Desde cuando lo conocimos, en nuestra primera infancia, por allá en la añosa Calle 11 en el aún vigente centro de la ciudad, y con mi esposa en el entonces conocido Liceo Val, quedó sellada una incancelable amistad, que no fue otra cosa que la prolongación de la de sus padres el también Galeno Nicolás y su esposa Lucía que hundían sus raíces en el tolimense municipio del Guamo, prototipo de gentes sencillas, afectuosas y buenas, “…en el mejor sentido de cada una de esas palabras”, con mis progenitores, la que Joaquín Guillermo ratificó con largueza a lo largo de su fructífera y generosa existencia.

Infortunadamente, el terruño no le reconoció en vida sus méritos, ni lo exaltó en cuanto ciudadano, ejemplar hombre de ciencia y excelso coterráneo.

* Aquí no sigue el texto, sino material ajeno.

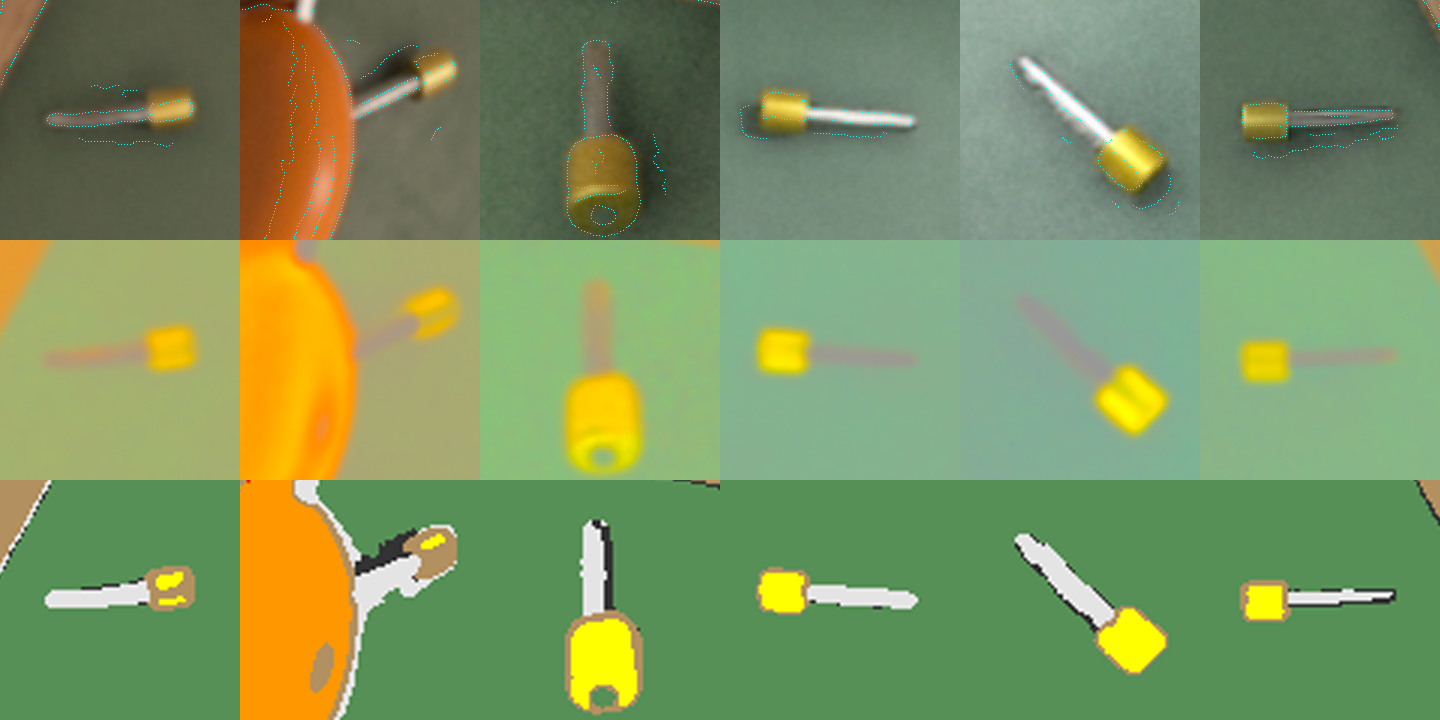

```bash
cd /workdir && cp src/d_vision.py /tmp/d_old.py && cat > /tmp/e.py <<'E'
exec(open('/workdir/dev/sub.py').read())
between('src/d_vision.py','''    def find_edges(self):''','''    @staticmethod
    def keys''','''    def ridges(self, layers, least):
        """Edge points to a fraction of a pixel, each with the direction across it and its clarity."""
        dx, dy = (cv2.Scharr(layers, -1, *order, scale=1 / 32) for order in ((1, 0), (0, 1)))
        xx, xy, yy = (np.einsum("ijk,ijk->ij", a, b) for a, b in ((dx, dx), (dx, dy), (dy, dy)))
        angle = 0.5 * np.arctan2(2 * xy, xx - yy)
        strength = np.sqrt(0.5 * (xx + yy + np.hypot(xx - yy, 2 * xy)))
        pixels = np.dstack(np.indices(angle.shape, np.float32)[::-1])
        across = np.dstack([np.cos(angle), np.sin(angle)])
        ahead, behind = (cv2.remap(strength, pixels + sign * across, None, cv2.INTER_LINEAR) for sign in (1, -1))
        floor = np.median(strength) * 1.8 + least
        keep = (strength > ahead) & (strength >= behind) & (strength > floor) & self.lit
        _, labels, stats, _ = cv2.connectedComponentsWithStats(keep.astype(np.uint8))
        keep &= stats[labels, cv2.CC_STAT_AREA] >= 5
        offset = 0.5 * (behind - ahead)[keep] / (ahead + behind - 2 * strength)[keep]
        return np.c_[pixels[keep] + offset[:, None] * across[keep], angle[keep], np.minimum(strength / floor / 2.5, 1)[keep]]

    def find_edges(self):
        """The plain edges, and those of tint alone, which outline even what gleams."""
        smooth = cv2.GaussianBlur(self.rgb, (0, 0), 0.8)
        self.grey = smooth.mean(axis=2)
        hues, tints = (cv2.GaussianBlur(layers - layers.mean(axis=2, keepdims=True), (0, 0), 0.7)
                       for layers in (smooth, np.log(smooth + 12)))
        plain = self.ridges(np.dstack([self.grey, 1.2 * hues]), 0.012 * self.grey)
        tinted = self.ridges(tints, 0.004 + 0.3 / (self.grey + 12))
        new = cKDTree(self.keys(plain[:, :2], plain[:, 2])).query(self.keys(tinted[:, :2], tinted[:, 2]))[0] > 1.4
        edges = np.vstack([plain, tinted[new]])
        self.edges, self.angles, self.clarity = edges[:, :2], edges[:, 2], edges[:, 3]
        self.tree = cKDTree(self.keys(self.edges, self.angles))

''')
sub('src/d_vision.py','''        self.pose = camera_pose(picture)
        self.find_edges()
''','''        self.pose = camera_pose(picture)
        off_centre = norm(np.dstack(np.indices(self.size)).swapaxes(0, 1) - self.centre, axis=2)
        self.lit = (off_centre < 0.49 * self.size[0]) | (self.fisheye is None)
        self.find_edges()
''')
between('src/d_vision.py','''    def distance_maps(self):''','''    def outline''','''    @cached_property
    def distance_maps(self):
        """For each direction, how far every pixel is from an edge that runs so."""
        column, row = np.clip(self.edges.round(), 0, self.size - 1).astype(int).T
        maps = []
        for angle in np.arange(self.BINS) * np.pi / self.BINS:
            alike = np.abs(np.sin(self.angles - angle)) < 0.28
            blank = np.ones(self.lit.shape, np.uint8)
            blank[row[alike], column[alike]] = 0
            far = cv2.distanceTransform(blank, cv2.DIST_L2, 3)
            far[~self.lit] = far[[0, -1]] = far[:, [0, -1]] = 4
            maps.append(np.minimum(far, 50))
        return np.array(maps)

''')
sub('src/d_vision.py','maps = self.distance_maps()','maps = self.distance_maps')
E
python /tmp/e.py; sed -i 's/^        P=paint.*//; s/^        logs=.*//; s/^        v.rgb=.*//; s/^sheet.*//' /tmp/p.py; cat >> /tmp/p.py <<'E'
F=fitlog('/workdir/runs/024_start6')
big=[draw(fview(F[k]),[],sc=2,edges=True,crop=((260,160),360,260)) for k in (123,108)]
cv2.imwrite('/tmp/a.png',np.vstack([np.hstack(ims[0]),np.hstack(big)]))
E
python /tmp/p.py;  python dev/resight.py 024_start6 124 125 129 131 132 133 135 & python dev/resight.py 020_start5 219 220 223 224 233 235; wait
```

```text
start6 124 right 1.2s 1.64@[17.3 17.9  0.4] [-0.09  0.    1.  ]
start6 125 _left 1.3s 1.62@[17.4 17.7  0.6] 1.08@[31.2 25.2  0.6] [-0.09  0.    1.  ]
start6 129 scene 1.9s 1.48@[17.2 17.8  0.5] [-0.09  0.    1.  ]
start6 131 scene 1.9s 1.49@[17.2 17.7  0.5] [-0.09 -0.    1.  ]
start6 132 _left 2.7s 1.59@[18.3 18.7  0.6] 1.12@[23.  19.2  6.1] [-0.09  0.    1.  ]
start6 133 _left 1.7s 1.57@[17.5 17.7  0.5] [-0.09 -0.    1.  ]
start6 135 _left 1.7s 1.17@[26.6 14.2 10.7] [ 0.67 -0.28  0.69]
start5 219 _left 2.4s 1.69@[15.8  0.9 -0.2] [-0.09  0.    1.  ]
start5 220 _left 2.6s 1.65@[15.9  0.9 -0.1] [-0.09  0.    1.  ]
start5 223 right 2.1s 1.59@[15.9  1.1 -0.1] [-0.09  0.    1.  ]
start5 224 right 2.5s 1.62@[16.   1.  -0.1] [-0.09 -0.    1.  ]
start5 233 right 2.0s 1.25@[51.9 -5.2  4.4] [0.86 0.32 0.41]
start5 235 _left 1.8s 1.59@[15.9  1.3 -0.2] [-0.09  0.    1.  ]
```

Mucho entristece que gente de estas calidades, nos vayan dejando pues el implacable paso del tiempo, se va llevando los valores humanos que le han dado orgullo y prestancia a la región. Junto a los míos y a aquellos que fuimos cercanos en el afecto al desenvolvimiento del exitoso periplo vital de Joaco en al país del Norte y testigos de su afecto por ésta su tierra, y que hoy percibimos en toda su magnitud la gran pérdida que conlleva su muerte para el Tolima, les estamos enviando un solidario abrazo a sus hermanos Eduardo, Julia y Lucía, a su esposa Beatriz y a sus hijos, a Juan Manuel Garrido y Pilar y a los hijos de éstos.